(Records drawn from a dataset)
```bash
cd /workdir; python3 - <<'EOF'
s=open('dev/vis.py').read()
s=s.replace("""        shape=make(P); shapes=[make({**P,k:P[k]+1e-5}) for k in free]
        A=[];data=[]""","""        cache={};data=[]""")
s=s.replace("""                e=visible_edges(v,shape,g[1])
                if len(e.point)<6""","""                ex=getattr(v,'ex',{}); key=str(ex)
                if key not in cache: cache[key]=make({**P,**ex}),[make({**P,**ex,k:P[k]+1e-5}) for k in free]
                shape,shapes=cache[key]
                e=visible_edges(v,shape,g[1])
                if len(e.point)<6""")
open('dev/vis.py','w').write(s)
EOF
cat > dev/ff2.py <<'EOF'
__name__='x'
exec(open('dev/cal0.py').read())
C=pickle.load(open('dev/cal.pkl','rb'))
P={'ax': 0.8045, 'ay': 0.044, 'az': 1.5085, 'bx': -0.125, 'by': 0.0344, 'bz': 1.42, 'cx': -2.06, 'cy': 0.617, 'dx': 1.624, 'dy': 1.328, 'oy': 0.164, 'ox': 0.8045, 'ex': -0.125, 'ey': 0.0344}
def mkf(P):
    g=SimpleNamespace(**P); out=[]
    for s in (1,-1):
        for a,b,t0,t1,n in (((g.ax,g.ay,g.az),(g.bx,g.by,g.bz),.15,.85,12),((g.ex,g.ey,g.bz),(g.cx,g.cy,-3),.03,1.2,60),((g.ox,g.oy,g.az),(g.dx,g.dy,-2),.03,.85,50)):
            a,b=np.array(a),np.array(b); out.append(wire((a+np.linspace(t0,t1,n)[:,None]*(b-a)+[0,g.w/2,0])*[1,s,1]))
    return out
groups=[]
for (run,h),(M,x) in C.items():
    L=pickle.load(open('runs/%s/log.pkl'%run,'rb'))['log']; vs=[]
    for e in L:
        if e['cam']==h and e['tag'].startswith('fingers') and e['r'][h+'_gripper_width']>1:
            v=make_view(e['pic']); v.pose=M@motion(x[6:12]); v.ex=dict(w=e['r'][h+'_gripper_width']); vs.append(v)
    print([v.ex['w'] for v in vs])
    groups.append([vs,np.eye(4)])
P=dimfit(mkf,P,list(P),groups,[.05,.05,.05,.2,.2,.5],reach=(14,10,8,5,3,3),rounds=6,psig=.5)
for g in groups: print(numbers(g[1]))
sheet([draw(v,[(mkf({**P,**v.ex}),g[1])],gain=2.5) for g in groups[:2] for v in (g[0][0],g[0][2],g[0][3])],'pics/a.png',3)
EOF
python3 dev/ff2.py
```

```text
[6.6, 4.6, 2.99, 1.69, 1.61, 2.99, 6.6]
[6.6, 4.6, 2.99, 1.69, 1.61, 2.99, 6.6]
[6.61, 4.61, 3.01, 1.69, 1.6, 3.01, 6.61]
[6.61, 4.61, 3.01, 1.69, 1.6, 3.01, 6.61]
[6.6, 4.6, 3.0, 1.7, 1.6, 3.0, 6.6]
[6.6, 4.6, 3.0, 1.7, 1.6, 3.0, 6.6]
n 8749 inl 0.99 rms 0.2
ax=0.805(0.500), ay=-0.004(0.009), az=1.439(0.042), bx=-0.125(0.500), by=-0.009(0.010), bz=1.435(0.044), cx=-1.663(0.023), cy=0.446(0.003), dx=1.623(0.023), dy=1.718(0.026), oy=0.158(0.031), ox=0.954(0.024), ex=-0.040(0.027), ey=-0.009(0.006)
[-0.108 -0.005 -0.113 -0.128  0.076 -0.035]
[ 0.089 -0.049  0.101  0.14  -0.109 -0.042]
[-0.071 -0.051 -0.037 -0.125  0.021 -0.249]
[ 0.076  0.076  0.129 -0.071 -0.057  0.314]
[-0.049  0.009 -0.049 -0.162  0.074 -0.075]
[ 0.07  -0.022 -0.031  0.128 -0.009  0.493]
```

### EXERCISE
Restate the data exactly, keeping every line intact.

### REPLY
```bash
cd /workdir; python3 - <<'EOF'
s=open('dev/vis.py').read()
s=s.replace("""        shape=make(P); shapes=[make({**P,k:P[k]+1e-5}) for k in free]
        A=[];data=[]""","""        cache={};data=[]""")
s=s.replace("""                e=visible_edges(v,shape,g[1])
                if len(e.point)<6""","""                ex=getattr(v,'ex',{}); key=str(ex)
                if key not in cache: cache[key]=make({**P,**ex}),[make({**P,**ex,k:P[k]+1e-5}) for k in free]
                shape,shapes=cache[key]
                e=visible_edges(v,shape,g[1])
                if len(e.point)<6""")
open('dev/vis.py','w').write(s)
EOF
cat > dev/ff2.py <<'EOF'
__name__='x'
exec(open('dev/cal0.py').read())
C=pickle.load(open('dev/cal.pkl','rb'))
P={'ax': 0.8045, 'ay': 0.044, 'az': 1.5085, 'bx': -0.125, 'by': 0.0344, 'bz': 1.42, 'cx': -2.06, 'cy': 0.617, 'dx': 1.624, 'dy': 1.328, 'oy': 0.164, 'ox': 0.8045, 'ex': -0.125, 'ey': 0.0344}
def mkf(P):
    g=SimpleNamespace(**P); out=[]
    for s in (1,-1):
        for a,b,t0,t1,n in (((g.ax,g.ay,g.az),(g.bx,g.by,g.bz),.15,.85,12),((g.ex,g.ey,g.bz),(g.cx,g.cy,-3),.03,1.2,60),((g.ox,g.oy,g.az),(g.dx,g.dy,-2),.03,.85,50)):
            a,b=np.array(a),np.array(b); out.append(wire((a+np.linspace(t0,t1,n)[:,None]*(b-a)+[0,g.w/2,0])*[1,s,1]))
    return out
groups=[]
for (run,h),(M,x) in C.items():
    L=pickle.load(open('runs/%s/log.pkl'%run,'rb'))['log']; vs=[]
    for e in L:
        if e['cam']==h and e['tag'].startswith('fingers') and e['r'][h+'_gripper_width']>1:
            v=make_view(e['pic']); v.pose=M@motion(x[6:12]); v.ex=dict(w=e['r'][h+'_gripper_width']); vs.append(v)
    print([v.ex['w'] for v in vs])
    groups.append([vs,np.eye(4)])
P=dimfit(mkf,P,list(P),groups,[.05,.05,.05,.2,.2,.5],reach=(14,10,8,5,3,3),rounds=6,psig=.5)
for g in groups: print(numbers(g[1]))
sheet([draw(v,[(mkf({**P,**v.ex}),g[1])],gain=2.5) for g in groups[:2] for v in (g[0][0],g[0][2],g[0][3])],'pics/a.png',3)
EOF
python3 dev/ff2.py
```

```text
[6.6, 4.6, 2.99, 1.69, 1.61, 2.99, 6.6]
[6.6, 4.6, 2.99, 1.69, 1.61, 2.99, 6.6]
[6.61, 4.61, 3.01, 1.69, 1.6, 3.01, 6.61]
[6.61, 4.61, 3.01, 1.69, 1.6, 3.01, 6.61]
[6.6, 4.6, 3.0, 1.7, 1.6, 3.0, 6.6]
[6.6, 4.6, 3.0, 1.7, 1.6, 3.0, 6.6]
n 8749 inl 0.99 rms 0.2
ax=0.805(0.500), ay=-0.004(0.009), az=1.439(0.042), bx=-0.125(0.500), by=-0.009(0.010), bz=1.435(0.044), cx=-1.663(0.023), cy=0.446(0.003), dx=1.623(0.023), dy=1.718(0.026), oy=0.158(0.031), ox=0.954(0.024), ex=-0.040(0.027), ey=-0.009(0.006)
[-0.108 -0.005 -0.113 -0.128  0.076 -0.035]
[ 0.089 -0.049  0.101  0.14  -0.109 -0.042]
[-0.071 -0.051 -0.037 -0.125  0.021 -0.249]
[ 0.076  0.076  0.129 -0.071 -0.057  0.314]
[-0.049  0.009 -0.049 -0.162  0.074 -0.075]
[ 0.07  -0.022 -0.031  0.128 -0.009  0.493]
```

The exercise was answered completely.